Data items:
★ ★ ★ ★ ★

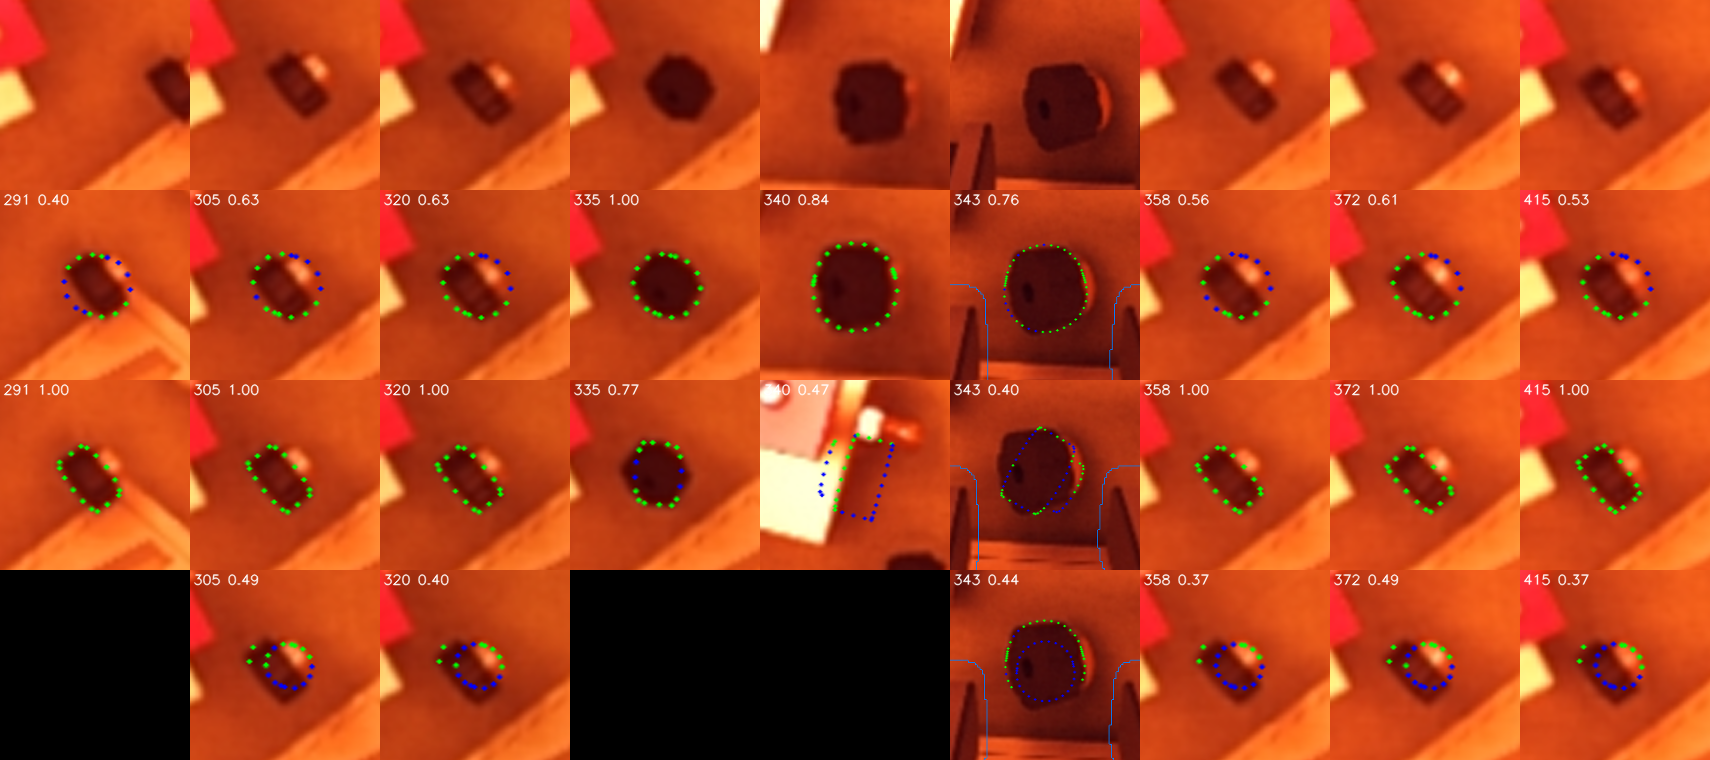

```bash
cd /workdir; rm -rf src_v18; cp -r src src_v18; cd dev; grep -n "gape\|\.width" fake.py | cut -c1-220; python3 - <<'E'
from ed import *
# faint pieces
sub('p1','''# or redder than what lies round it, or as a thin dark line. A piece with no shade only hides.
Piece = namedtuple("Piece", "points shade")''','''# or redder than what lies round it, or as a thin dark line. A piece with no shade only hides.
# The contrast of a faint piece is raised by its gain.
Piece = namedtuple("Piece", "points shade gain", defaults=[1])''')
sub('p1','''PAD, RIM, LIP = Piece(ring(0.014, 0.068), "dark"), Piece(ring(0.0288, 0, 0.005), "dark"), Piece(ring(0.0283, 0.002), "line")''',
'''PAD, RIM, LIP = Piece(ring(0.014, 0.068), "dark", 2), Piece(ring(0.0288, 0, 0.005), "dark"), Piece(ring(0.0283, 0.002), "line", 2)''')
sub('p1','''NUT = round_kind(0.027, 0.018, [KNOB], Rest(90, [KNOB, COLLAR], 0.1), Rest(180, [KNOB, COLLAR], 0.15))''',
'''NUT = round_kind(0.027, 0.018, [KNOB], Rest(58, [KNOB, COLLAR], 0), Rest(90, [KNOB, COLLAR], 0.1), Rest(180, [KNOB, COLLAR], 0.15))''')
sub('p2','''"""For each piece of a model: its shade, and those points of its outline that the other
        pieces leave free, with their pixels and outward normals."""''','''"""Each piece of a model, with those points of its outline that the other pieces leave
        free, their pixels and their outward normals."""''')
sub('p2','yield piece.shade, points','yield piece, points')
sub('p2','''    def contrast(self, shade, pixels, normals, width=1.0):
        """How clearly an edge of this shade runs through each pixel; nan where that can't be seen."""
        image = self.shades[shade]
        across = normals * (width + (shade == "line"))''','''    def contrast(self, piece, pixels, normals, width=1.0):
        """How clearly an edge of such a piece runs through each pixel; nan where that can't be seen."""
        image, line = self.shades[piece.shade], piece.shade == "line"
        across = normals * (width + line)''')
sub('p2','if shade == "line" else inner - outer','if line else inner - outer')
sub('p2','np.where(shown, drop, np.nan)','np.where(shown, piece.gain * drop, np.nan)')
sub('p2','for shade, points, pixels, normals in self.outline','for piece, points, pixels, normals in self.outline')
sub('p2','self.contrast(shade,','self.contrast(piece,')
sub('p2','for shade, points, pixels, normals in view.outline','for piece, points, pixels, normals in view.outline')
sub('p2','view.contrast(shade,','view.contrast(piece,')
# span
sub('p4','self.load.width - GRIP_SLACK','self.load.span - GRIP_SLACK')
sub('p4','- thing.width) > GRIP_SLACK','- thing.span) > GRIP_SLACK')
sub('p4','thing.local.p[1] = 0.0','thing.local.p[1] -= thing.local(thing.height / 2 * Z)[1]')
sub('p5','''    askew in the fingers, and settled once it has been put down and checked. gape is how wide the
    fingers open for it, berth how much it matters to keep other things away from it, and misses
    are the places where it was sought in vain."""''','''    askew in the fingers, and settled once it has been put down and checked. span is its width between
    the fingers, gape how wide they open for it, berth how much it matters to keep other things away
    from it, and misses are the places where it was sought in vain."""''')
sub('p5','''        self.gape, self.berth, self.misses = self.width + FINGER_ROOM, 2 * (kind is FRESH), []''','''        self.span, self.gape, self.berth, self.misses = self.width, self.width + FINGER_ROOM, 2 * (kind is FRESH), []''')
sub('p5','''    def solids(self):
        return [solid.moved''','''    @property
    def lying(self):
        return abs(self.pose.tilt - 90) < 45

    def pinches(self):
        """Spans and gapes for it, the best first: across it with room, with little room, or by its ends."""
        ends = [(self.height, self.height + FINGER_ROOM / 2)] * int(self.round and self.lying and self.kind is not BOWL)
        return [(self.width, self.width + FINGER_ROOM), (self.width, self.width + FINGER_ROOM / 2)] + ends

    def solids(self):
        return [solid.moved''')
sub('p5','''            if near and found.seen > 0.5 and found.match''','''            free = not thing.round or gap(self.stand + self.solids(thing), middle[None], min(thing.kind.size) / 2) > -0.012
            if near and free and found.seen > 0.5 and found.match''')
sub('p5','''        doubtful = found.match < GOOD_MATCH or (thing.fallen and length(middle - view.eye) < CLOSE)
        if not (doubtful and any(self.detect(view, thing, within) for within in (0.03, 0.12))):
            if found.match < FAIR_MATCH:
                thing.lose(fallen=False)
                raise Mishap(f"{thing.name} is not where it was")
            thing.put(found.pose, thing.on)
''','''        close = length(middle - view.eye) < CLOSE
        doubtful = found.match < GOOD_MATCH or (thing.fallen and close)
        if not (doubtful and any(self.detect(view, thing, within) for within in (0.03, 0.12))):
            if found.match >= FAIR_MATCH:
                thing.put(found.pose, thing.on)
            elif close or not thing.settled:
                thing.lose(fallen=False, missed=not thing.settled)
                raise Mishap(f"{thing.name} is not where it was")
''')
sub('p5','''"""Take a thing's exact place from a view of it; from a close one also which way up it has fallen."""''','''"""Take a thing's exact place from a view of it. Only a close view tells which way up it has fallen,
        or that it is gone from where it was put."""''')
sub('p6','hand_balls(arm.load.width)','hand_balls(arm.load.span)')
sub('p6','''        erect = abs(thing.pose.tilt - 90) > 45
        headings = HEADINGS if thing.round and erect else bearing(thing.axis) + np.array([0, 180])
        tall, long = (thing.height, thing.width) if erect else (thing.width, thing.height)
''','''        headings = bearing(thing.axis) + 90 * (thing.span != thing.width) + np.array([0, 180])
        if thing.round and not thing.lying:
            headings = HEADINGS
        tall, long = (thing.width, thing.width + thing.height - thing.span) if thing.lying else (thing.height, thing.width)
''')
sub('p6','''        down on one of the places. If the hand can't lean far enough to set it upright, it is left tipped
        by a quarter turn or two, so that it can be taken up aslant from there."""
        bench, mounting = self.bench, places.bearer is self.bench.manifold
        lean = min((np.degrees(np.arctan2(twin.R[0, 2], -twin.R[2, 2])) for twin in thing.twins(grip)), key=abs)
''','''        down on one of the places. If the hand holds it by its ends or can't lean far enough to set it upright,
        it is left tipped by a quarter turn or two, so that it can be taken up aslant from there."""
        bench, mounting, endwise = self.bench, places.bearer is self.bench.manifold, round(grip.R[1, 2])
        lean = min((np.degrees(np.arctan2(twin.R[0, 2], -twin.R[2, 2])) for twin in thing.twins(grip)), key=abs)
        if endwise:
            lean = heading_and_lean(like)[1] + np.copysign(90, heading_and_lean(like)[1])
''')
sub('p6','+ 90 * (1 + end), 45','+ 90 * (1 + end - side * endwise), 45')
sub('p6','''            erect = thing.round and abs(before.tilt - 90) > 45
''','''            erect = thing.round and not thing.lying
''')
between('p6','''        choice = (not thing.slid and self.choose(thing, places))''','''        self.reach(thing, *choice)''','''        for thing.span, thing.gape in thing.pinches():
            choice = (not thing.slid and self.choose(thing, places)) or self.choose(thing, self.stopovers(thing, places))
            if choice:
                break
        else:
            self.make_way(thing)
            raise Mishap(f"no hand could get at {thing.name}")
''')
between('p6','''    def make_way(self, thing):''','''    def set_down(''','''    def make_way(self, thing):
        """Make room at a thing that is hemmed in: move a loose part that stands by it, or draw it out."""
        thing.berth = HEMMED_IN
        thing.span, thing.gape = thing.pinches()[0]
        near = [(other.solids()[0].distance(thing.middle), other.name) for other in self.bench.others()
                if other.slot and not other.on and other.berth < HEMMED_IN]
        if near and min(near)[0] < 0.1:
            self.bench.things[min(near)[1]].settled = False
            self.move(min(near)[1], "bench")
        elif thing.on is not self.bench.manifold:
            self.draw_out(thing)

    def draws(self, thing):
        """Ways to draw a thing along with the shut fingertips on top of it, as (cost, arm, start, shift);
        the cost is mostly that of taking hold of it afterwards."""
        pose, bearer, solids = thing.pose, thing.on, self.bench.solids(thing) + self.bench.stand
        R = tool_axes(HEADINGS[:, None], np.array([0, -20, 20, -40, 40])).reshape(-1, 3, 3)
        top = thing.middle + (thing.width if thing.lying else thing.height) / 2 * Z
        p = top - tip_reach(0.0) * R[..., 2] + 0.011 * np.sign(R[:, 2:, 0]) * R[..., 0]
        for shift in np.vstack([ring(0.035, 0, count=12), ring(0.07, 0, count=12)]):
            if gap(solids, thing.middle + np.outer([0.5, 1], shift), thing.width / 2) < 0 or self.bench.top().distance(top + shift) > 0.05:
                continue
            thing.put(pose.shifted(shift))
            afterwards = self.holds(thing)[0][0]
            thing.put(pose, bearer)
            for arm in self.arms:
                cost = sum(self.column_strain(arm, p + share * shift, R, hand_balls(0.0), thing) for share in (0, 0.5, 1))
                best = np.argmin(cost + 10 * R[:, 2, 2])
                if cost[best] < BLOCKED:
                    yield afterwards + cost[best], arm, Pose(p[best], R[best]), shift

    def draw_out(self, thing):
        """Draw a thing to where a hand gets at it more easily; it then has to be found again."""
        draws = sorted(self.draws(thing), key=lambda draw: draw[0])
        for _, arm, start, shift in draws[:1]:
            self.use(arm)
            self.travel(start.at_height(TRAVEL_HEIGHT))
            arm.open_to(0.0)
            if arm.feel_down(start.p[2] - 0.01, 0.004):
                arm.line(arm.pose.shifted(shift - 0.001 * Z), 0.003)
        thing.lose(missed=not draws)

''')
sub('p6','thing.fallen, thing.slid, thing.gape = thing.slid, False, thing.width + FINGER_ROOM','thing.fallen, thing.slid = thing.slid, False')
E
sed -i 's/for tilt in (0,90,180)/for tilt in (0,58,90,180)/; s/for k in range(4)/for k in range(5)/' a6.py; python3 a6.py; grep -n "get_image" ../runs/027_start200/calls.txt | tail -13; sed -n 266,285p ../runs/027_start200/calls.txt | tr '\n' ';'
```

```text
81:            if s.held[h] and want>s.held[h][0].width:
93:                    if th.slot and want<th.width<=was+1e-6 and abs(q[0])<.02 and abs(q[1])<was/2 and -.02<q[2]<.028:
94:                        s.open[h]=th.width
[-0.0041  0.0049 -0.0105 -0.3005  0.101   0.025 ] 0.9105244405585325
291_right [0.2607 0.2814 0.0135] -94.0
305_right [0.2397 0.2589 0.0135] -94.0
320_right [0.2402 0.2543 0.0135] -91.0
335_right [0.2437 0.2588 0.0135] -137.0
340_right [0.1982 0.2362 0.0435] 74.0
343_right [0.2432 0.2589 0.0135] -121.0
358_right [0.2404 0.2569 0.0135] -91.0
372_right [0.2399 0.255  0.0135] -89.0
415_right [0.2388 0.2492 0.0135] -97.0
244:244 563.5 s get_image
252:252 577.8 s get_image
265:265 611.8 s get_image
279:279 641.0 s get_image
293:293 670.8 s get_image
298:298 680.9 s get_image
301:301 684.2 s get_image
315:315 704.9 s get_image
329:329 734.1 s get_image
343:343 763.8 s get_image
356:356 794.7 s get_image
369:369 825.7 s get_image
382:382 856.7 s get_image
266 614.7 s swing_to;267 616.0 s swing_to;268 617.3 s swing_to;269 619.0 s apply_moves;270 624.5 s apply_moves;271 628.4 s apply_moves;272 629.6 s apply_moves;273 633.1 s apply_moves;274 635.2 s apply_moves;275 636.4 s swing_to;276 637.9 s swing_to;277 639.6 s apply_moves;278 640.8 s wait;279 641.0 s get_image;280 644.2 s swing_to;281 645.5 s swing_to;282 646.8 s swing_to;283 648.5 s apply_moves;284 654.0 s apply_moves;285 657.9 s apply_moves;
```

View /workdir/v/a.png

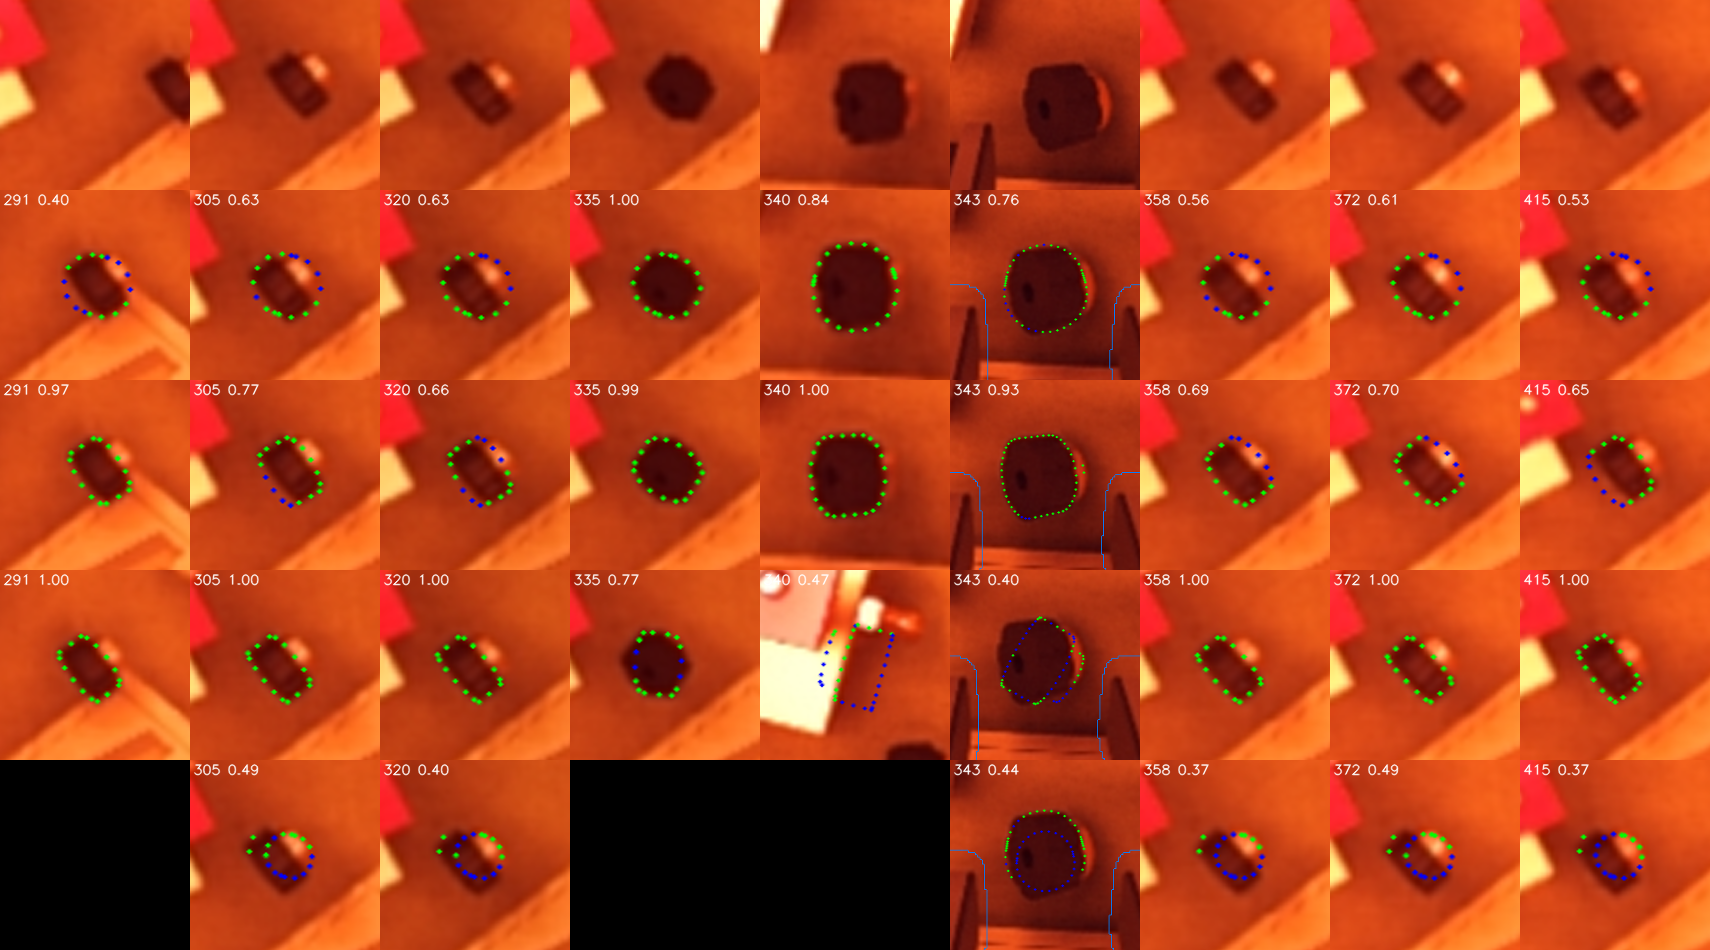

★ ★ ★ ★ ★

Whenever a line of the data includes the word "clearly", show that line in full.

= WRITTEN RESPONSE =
        """How clearly an edge of this shade runs through each pixel; nan where that can't be seen."""
        """How clearly an edge of such a piece runs through each pixel; nan where that can't be seen."""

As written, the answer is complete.